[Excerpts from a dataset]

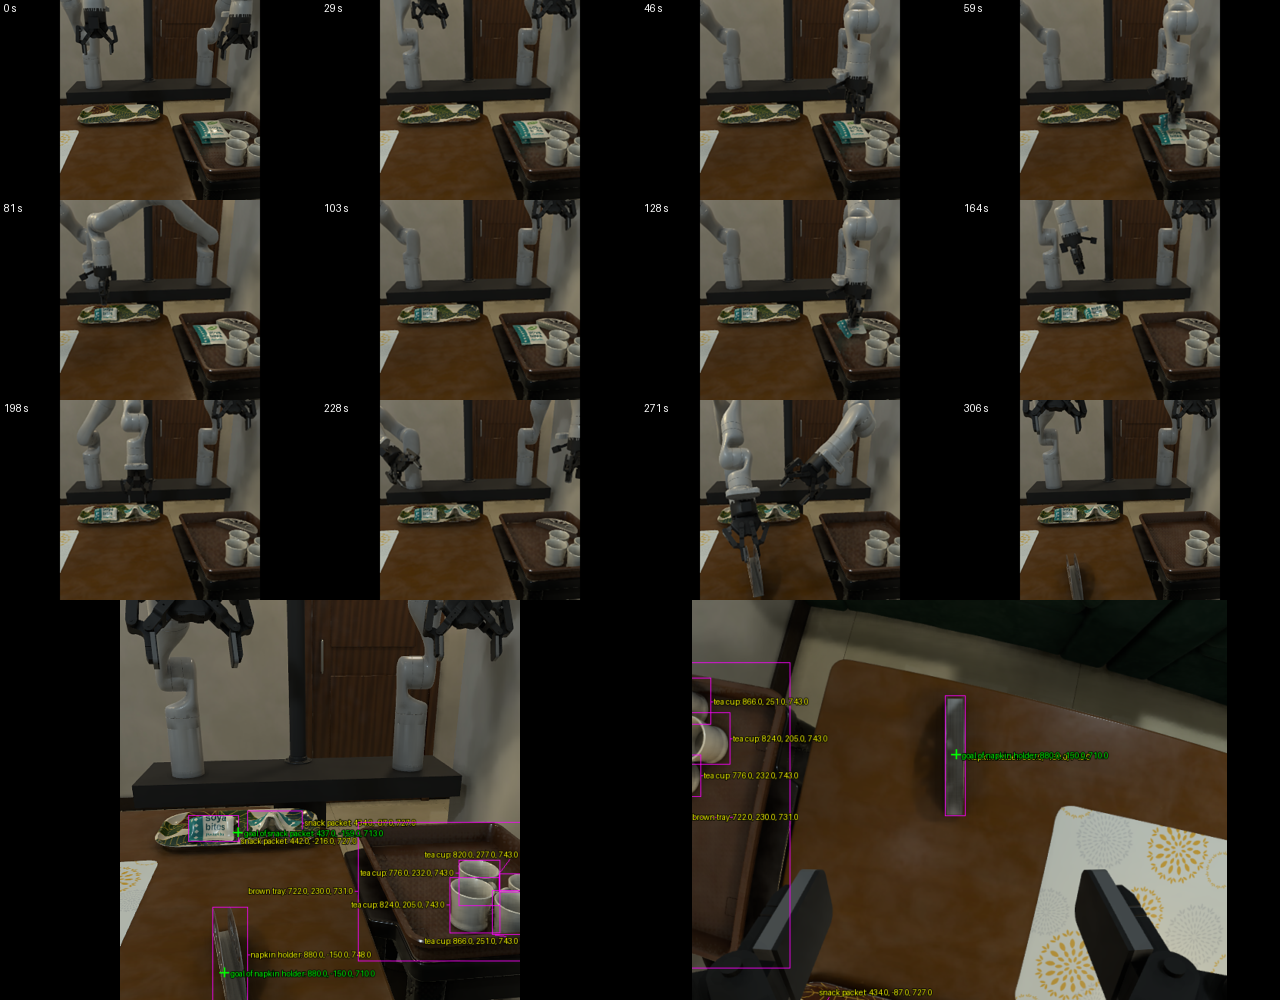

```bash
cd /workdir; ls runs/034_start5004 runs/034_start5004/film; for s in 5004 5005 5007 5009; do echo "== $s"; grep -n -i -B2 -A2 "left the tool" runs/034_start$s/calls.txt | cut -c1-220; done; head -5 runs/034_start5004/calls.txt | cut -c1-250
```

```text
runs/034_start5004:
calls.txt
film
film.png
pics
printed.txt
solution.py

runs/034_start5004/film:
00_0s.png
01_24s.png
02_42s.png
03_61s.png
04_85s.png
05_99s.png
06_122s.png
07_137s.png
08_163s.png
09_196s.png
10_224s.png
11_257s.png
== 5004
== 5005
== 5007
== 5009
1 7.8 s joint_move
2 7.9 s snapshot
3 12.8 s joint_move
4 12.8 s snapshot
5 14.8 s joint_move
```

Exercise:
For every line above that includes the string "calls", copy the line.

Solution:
cd /workdir; ls runs/034_start5004 runs/034_start5004/film; for s in 5004 5005 5007 5009; do echo "== $s"; grep -n -i -B2 -A2 "left the tool" runs/034_start$s/calls.txt | cut -c1-220; done; head -5 runs/034_start5004/calls.txt | cut -c1-250
calls.txt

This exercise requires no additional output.